In another embodiment, the leg is straight and arranged substantially parallel with the inner face or upper surface of the facing panel and the longitudinal second groove is thus formed by the said leg and inner surface of the facing panel. On the one hand, the leg provides reliable support and accommodation of the connecting element in the facing panel and, on the other hand, this results in a particularly compact and spacesaving construction. Assembly is not inconsiderably facilitated, since the connecting element is initially simply slid or inserted into the longitudinal second channel with no need for accurate alignment or locking.
In still another embodiment, the connecting element comprises a lateral projection which projects beyond one side edge of the facing profile and engages in the associated groove of the first channel. This is a particularly simple way of making it possible for the projection to travel comparatively long distances laterally, or in a plane parallel with the surface of the facing panel, as it is inserted into the profiled rail. Furthermore, during assembly, it is a simple matter to check whether the connecting element is correctly inserted into, or connected to, the facing panel.
In yet another embodiment, the width of the straight leg extending in the direction of the longitudinal axis of the profiled rail amounts to at least 25% of the overall width of the facing panel. This provides a favourable compromise between the amount of material used and a reliable connection. The connecting element can be reliably supported in the second channel thus designed which is located between the comparatively long leg and the inner surface of the facing panel. This is of interest in the event of forces acting from the outside which might tend to rip the facing panel out of the first channel. The design-width of the leg ensures reliable support of the connecting element and prevents inadvertent release of this element from the second channel.

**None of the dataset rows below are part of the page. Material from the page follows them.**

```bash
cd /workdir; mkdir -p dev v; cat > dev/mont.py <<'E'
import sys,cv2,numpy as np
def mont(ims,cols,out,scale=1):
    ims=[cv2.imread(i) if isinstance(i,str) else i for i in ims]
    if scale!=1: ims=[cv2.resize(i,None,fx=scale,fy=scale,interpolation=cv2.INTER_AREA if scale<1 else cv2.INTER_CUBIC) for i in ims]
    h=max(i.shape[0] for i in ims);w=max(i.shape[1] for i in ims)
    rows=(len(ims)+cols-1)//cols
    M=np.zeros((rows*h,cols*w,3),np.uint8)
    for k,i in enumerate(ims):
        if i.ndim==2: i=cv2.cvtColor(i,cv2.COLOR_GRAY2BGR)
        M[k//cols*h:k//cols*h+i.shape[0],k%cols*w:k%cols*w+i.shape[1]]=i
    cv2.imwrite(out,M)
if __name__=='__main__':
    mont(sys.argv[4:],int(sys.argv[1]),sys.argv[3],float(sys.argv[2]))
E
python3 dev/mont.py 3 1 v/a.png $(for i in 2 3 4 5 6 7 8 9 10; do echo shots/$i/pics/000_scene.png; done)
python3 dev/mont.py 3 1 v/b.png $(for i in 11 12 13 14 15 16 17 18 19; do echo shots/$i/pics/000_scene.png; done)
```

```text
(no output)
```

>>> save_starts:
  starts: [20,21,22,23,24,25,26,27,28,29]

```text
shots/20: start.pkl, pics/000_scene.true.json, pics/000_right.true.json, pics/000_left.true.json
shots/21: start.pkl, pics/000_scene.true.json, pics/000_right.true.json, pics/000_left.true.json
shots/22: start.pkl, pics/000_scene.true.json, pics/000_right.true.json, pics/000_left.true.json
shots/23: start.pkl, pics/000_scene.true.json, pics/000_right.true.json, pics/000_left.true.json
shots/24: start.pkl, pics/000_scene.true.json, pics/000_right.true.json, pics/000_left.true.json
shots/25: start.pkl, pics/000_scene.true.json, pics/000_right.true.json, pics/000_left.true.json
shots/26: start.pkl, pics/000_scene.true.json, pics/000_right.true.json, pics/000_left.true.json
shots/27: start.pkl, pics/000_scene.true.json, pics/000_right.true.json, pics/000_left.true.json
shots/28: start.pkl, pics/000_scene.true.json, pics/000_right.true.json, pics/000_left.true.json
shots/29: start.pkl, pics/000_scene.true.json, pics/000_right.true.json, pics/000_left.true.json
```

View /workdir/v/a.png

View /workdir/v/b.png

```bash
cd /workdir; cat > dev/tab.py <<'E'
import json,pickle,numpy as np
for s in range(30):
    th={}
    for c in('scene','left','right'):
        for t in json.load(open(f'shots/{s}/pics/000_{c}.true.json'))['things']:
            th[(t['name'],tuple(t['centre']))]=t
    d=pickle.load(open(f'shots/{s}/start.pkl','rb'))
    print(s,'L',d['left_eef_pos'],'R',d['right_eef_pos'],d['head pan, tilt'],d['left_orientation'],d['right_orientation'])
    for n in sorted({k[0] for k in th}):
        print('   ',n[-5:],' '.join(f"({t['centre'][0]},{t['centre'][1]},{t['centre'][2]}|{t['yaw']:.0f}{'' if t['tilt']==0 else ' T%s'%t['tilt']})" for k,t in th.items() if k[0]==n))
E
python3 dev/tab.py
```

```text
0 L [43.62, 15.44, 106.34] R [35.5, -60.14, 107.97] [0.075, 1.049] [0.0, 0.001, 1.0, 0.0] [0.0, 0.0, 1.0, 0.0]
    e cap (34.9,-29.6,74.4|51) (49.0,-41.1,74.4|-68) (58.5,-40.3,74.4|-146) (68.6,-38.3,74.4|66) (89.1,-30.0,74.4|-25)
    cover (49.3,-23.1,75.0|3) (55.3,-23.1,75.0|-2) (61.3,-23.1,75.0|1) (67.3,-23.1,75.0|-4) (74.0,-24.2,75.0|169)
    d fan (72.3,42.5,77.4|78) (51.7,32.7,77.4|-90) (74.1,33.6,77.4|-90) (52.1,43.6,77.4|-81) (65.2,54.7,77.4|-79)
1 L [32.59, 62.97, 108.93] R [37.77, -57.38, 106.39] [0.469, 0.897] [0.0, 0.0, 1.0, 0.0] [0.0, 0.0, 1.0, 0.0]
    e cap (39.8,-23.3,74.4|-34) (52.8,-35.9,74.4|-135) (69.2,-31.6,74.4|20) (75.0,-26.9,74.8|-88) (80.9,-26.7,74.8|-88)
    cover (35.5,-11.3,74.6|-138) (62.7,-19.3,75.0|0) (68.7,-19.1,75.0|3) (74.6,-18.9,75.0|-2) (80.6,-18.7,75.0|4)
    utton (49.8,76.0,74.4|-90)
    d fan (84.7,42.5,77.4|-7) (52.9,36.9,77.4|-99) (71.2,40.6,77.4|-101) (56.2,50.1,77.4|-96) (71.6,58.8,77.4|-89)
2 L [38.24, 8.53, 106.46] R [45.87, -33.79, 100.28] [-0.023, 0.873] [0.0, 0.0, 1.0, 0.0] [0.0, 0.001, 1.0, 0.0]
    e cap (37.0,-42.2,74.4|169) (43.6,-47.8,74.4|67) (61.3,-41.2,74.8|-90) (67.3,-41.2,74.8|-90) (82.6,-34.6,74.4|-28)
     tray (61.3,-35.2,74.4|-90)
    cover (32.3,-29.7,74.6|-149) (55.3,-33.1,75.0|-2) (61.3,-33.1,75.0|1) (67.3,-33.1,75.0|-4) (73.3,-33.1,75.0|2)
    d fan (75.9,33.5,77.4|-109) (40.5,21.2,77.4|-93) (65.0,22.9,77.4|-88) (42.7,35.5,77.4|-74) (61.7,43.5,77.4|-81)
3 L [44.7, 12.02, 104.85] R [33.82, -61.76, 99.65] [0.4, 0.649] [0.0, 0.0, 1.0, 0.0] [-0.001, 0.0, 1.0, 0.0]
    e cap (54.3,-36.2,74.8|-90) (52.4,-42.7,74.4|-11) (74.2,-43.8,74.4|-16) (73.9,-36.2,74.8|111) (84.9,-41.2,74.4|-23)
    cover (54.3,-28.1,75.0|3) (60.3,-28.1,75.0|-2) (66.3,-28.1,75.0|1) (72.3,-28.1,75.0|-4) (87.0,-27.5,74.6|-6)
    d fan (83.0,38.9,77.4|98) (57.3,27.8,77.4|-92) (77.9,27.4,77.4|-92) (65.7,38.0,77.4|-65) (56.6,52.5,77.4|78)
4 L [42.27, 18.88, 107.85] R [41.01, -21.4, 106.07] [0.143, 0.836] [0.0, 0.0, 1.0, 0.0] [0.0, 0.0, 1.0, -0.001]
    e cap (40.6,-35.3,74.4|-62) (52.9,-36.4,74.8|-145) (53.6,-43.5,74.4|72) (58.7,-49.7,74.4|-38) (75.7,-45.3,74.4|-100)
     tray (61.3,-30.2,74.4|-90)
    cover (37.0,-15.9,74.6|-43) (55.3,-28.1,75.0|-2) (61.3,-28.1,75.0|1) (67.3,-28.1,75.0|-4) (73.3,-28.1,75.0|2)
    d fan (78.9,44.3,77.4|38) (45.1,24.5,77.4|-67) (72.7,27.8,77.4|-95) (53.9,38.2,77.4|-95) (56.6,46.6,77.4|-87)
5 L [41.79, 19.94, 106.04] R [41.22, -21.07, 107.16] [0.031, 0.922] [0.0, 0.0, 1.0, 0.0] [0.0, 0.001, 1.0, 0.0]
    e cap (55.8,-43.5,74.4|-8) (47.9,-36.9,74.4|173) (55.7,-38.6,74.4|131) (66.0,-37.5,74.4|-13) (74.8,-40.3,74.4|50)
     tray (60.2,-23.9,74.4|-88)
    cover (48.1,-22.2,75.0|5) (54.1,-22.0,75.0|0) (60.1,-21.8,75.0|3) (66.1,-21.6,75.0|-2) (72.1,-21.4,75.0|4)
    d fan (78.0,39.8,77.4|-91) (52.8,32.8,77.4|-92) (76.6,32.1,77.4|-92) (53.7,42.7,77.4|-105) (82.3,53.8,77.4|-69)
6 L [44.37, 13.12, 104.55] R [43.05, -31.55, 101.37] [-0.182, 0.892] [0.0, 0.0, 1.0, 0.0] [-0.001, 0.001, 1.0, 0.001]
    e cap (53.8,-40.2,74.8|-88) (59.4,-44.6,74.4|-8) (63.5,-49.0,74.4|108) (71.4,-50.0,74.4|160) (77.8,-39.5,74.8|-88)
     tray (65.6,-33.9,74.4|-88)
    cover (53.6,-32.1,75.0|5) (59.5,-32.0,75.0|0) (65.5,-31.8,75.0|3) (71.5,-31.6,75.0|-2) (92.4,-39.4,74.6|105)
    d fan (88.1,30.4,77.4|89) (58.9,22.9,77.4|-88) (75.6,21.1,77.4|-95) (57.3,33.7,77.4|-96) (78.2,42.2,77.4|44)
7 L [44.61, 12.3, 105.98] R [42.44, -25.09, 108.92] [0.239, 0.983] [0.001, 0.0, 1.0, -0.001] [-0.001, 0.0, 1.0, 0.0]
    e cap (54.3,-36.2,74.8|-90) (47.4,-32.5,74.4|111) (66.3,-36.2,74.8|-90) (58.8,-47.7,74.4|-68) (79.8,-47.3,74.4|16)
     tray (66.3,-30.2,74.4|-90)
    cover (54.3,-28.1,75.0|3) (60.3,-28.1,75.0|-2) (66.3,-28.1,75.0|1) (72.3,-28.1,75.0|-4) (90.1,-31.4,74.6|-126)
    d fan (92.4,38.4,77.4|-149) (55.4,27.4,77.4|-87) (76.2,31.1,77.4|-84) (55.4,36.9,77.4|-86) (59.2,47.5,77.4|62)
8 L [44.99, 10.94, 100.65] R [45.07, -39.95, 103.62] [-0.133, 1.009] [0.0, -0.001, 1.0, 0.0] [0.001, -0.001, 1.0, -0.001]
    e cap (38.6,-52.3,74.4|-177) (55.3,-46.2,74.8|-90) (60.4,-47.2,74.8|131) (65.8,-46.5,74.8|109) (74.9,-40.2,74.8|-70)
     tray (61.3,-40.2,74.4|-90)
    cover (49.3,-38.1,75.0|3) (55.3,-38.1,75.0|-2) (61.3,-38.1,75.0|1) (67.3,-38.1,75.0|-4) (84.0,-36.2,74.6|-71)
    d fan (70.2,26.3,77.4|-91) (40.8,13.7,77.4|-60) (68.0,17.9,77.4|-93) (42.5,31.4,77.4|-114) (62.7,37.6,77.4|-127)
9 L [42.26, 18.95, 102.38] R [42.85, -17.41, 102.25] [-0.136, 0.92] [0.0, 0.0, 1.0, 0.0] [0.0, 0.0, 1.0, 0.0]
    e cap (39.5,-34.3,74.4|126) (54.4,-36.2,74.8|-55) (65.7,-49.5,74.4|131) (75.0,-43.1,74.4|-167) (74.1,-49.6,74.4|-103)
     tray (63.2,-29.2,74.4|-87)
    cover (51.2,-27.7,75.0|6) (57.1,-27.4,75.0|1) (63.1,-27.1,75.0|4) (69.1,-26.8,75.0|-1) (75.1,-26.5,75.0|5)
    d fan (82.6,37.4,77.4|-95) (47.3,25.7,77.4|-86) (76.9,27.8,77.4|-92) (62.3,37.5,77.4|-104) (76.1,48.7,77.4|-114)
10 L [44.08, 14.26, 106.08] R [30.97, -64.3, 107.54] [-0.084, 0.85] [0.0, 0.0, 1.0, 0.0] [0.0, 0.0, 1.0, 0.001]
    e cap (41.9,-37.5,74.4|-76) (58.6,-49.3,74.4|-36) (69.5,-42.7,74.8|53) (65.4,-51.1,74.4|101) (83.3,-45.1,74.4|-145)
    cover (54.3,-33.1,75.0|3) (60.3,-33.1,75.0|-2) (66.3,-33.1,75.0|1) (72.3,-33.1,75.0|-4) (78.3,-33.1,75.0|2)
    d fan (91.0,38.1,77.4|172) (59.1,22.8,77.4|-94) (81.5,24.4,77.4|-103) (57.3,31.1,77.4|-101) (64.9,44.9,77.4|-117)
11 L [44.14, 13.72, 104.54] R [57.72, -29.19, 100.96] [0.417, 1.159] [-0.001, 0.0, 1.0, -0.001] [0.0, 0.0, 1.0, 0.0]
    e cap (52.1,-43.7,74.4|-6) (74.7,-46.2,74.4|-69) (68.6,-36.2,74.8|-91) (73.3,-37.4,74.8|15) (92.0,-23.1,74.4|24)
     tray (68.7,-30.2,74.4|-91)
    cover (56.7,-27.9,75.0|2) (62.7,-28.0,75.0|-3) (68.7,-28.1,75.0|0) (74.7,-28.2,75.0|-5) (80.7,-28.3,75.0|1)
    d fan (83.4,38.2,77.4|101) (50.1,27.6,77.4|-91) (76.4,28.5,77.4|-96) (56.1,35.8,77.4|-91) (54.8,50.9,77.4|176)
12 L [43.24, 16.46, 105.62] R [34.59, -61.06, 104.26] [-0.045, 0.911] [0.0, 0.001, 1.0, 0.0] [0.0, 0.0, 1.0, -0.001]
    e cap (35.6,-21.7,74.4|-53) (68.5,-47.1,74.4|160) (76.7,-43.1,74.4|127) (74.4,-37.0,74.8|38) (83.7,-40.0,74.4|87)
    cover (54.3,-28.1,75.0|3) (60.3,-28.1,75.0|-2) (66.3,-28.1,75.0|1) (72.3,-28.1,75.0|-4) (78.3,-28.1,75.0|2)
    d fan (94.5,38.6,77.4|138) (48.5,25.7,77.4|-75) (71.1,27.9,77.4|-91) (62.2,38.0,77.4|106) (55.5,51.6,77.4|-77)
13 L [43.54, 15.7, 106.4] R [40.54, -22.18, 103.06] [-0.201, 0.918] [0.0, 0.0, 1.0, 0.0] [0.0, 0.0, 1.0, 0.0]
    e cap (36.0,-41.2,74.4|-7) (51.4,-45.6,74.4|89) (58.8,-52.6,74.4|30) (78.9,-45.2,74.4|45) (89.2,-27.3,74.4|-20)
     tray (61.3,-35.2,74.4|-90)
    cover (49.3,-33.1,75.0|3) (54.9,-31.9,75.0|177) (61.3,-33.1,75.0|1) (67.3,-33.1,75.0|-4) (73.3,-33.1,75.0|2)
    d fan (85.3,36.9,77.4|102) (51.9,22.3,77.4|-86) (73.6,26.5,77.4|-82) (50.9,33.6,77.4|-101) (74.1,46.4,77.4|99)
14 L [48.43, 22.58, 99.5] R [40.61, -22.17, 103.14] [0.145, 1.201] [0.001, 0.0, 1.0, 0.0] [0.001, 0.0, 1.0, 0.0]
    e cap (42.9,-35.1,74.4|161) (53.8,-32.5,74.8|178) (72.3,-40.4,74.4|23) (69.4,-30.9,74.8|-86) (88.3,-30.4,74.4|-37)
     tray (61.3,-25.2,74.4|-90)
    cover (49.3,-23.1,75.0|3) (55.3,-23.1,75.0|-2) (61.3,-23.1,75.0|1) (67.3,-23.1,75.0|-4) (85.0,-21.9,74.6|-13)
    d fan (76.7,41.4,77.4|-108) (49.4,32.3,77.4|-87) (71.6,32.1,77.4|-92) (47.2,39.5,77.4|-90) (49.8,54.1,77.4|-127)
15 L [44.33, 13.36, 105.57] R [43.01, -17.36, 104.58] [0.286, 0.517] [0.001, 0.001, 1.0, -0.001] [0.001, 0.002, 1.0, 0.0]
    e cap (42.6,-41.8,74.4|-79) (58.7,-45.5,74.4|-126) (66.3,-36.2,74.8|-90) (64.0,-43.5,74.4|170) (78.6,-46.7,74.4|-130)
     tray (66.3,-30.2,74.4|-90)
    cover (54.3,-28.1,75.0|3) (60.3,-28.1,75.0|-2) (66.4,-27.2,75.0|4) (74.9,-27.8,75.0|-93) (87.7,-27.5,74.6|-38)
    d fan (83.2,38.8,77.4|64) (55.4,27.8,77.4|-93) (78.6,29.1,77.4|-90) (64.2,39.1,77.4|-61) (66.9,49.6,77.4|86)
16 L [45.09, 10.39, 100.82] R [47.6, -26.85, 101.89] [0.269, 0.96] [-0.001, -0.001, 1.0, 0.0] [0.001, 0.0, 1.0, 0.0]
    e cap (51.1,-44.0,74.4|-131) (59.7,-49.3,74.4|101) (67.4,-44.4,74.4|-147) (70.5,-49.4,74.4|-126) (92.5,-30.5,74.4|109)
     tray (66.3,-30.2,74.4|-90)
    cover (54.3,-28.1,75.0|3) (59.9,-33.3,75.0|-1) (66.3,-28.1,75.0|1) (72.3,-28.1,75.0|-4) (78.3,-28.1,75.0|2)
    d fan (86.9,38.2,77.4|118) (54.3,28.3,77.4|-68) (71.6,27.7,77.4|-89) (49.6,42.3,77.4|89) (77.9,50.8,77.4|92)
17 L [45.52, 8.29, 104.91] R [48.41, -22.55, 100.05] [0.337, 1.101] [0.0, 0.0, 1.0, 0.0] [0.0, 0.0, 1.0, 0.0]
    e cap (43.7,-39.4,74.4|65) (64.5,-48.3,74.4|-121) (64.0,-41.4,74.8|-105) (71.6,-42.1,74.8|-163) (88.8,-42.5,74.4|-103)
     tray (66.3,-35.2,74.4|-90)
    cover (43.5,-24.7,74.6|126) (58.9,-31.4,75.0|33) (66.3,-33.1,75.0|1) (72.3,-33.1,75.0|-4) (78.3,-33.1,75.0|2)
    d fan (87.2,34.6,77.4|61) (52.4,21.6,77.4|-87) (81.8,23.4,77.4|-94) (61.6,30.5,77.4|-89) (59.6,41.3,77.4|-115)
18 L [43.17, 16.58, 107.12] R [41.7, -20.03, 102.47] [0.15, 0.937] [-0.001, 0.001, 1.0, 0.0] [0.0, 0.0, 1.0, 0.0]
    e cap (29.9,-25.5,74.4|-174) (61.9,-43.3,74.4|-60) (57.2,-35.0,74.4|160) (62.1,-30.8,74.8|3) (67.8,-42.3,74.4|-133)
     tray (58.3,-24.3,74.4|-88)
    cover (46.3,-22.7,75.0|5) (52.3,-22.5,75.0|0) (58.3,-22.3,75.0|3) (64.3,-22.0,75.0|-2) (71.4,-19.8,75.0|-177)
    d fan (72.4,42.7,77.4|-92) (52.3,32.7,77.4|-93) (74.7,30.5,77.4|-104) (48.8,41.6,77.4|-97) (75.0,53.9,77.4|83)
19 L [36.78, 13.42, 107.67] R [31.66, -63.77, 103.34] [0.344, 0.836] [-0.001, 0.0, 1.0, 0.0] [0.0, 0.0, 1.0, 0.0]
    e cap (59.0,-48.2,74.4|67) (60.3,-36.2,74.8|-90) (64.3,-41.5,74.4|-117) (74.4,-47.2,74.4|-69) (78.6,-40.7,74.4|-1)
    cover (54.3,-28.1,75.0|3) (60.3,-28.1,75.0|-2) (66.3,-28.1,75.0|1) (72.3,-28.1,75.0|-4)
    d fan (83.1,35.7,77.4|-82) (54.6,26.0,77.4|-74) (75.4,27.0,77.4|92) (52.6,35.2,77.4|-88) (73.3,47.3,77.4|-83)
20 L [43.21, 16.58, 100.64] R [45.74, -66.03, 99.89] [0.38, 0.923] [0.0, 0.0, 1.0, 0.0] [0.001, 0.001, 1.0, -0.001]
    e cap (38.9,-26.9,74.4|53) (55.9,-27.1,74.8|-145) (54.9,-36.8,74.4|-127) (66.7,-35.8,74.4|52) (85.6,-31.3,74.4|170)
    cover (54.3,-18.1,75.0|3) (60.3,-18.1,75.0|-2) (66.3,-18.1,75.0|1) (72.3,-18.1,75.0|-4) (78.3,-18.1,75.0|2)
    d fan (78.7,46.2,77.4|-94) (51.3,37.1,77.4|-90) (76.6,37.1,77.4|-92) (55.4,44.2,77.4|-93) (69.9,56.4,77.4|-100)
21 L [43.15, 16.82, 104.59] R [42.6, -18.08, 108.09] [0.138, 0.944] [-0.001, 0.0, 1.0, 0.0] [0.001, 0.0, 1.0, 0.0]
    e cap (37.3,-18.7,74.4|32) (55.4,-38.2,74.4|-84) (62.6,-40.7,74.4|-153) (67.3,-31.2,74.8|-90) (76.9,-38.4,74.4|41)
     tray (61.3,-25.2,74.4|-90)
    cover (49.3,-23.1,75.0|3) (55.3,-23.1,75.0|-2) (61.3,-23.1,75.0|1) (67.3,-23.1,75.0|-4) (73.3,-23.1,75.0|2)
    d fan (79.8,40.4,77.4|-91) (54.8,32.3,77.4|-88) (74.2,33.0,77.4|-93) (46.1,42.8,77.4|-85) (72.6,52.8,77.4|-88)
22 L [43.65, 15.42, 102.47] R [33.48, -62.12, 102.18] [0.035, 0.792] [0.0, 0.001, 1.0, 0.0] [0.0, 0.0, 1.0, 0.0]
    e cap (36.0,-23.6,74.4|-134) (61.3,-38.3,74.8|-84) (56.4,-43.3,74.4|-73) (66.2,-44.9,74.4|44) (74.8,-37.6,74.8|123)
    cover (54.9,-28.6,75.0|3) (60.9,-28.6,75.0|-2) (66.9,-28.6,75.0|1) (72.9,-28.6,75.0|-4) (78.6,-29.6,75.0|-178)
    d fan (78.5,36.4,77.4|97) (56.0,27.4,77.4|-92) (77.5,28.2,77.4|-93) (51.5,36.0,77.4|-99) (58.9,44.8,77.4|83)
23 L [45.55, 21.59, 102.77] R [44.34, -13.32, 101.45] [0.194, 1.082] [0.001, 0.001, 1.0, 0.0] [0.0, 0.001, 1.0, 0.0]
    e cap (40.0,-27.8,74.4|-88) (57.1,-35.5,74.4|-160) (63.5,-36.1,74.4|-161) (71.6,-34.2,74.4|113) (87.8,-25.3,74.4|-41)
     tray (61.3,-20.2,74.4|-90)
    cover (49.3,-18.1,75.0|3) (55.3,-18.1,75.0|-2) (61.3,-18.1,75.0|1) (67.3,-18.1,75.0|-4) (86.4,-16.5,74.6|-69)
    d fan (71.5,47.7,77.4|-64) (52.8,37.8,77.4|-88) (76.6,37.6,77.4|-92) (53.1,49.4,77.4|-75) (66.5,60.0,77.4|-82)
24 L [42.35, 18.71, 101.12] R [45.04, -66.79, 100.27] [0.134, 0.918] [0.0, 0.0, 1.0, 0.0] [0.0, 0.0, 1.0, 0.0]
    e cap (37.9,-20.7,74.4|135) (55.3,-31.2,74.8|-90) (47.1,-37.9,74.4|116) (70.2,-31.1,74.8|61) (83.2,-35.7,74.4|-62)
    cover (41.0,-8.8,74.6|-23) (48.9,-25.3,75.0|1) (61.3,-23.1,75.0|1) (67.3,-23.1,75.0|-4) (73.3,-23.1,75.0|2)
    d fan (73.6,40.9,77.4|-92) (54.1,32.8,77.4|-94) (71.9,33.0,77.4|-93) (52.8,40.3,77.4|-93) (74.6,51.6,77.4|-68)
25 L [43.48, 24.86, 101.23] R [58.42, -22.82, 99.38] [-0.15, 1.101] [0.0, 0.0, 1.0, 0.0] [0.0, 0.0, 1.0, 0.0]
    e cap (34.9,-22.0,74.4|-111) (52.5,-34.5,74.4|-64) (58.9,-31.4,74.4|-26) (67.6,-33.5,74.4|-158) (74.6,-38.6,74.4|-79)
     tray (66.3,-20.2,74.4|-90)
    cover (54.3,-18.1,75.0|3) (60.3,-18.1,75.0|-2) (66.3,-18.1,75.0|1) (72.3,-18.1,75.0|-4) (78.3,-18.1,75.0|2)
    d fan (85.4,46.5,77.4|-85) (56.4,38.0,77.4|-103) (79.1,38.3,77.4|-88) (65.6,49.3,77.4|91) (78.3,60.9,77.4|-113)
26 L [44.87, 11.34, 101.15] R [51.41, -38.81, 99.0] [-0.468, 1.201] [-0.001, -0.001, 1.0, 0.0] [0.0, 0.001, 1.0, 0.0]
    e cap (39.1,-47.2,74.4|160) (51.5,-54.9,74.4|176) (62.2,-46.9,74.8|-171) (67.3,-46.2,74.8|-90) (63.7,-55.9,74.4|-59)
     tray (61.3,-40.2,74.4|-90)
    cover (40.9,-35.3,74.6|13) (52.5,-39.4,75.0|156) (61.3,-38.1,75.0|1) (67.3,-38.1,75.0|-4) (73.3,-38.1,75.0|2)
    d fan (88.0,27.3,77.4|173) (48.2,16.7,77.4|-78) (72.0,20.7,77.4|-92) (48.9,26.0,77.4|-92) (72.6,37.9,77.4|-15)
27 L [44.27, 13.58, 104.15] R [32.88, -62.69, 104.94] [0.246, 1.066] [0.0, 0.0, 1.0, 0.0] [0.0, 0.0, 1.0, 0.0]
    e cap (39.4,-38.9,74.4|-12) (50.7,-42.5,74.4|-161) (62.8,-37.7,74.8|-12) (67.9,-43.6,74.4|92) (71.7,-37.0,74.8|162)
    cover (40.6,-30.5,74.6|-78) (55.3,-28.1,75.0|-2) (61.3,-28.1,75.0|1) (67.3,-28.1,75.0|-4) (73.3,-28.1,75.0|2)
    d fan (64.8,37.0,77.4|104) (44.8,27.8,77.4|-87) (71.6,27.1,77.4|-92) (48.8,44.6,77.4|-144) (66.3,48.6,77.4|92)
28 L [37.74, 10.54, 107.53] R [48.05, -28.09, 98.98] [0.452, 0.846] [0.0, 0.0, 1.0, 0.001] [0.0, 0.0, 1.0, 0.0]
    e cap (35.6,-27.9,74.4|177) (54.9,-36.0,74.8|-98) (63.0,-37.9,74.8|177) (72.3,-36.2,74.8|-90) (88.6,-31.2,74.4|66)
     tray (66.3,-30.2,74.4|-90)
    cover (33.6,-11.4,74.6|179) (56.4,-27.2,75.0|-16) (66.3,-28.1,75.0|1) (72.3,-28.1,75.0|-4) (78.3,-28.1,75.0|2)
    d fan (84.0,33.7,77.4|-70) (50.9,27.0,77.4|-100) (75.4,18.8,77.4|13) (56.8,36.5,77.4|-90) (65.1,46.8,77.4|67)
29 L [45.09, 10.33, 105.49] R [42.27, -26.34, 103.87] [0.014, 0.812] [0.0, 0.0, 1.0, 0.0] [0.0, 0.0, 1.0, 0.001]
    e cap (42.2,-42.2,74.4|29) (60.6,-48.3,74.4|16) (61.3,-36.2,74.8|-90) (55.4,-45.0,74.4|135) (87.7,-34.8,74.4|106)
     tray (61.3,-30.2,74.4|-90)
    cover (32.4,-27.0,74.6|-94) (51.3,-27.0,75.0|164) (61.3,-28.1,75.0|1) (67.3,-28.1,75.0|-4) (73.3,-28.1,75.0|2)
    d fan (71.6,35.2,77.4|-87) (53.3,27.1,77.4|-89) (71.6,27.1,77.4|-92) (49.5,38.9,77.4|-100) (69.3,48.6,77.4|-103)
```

According to these embodiments, the outer surface of the facing panel, the outer surface of the profiled rail, and/or parts thereof are all located at least approximately in the same plane. The facing panel is, as it were, embedded in the outer surface of the profiled rail, so that possible lateral forces cannot in practice act upon the said facing panel. It is obvious that this reliably prevents damage to, or release of, the facing panel, even under the heaviest stresses.
According to still another embodiment, the connecting element comprises at least one resilient part and/or area which acts substantially perpendicularly to the bottom surface of the first channel and/or the inner surface of the facing panel. This resilient part or area provides suitable bracing of the facing panel in the profiled rail, substantially perpendicularly to the upper or outer surface thereof. The facing panel is thus braced in the profiled rail both perpendicularly to the surface, by the said resilient part or area and laterally, by the locking means according to the invention. This ensures that the mounting of the facing panel in the profiled rail is reliable and meets all operational requirements.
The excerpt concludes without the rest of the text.